One would think that in the year 2410 weather wouldn’t have been an issue, however, controlling the weather seems to be the one thing people haven’t been able to do yet, despite Planet Earth’s top tier, most advanced technologies. I mean, in the time that I had been looking up at the sky, it was almost hard to see past all of the different fly-ers up there. It honestly always seemed dangerous as heck up there; I guess society had enough time to establish some sky rules to regulate speeding and such. There were policemen up and various other safety protocols stationed in place, waiting to catch a speeder or a drunk fly-er. Additionally, I had never thought that flying cars were a logical idea, but they had been around for a while at that point. I guess flying cars allowed people to get to places faster as they naturally moved faster and there were less cars in the sky than on the ground. Actually, most people still decided to drive safely on the ground. The sky was still fairly crowded with fly-ers and it only helped out with the crowdedness down on Earth a little bit, but that’s due to our, once again, annoyingly overpopulated earth. The government had posed the choice as to whether one wanted to fly or drive their car as an option. I was still undecided at that point on what I wanted to do when I turned eighteen. Part of me had loved the idea of being able to be up in the sky, while part of me would have rather just stayed down here. Either way, whatever decision I decided to make would change the trajectory of my life completely--one for the good and one for the bad. I wish I could have told myself what was in store, but I guess making the wrong choice is bound to happen at some point...some choices were just more dire than others.
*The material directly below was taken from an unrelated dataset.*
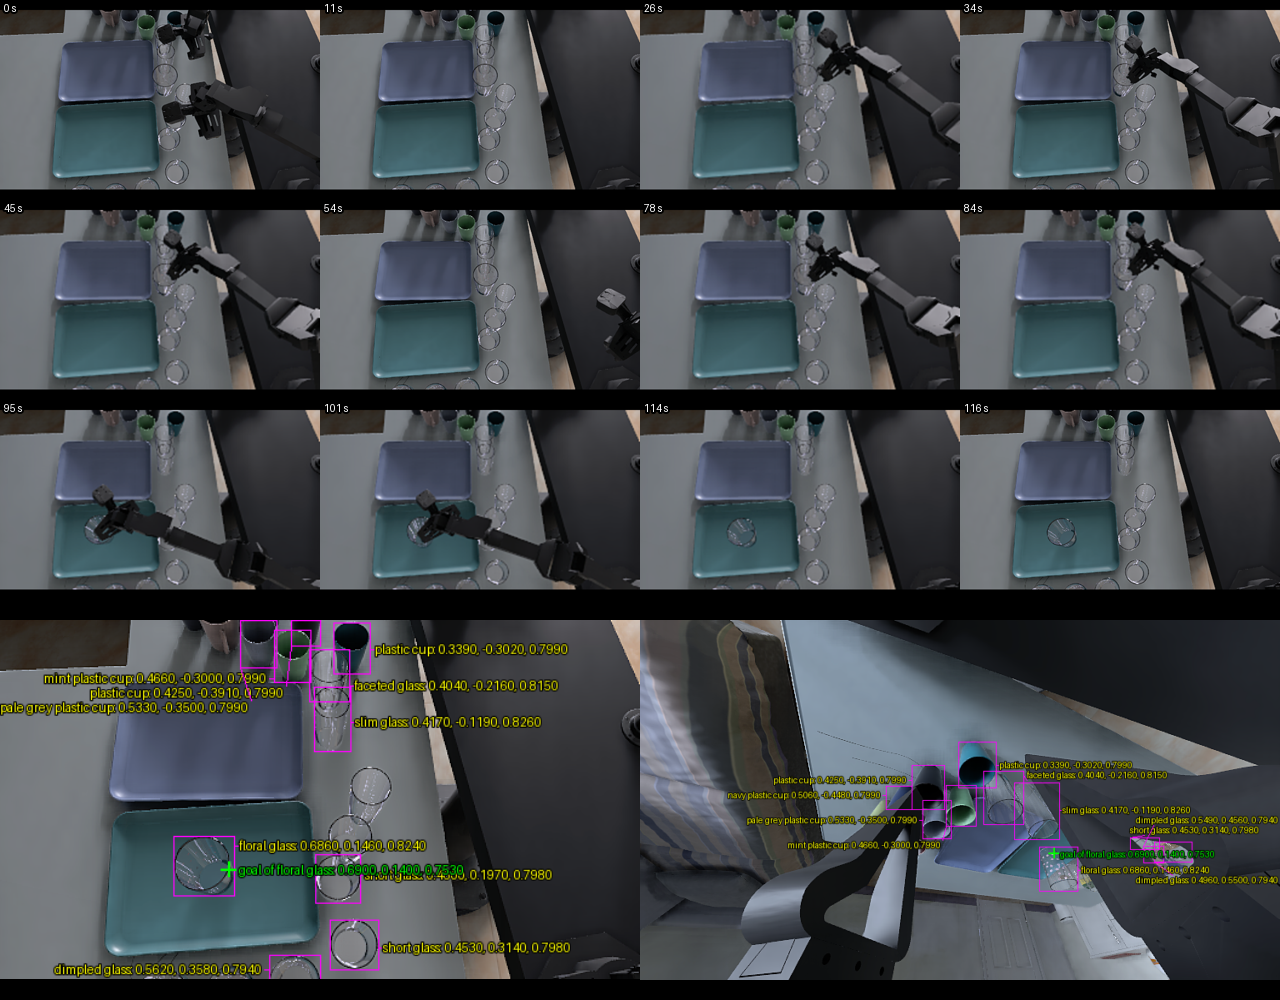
Some local inventors had developed this idea called the Fly Pack, where people would literally put a backpack type device on their backs and the straps essentially sprouted wings that allowed them to fly through the air. It was another means of transportation, and part of me had always wondered if it was going to cause way too much chaos in the sky. At that point, I had envisioned in my head the latest headline, projected across the sky throughout the city: EDENVIEW TRIBUNE: JUNE 27TH, 2410: THOUSANDS OF CASUALTIES DUE TO COLLISIONS BETWEEN FLYPACKERS AND FLY-ERS! STAY ON THE GROUND! I would have liked to believe that I was savvy enough to maneuver around all the idiots in this city, though maybe I wasn’t as smart as I thought. In my eyes, I had made it that far and I was already almost eighteen. I literally thought I was basically indestructible. Still, all this talk makes me think about just how much happened in that sky...in that town. It seemed so incredibly boring, but under the surface and above where the sky met another dimension, there was so much more going on that only a handful of powerful people knew and, well, me.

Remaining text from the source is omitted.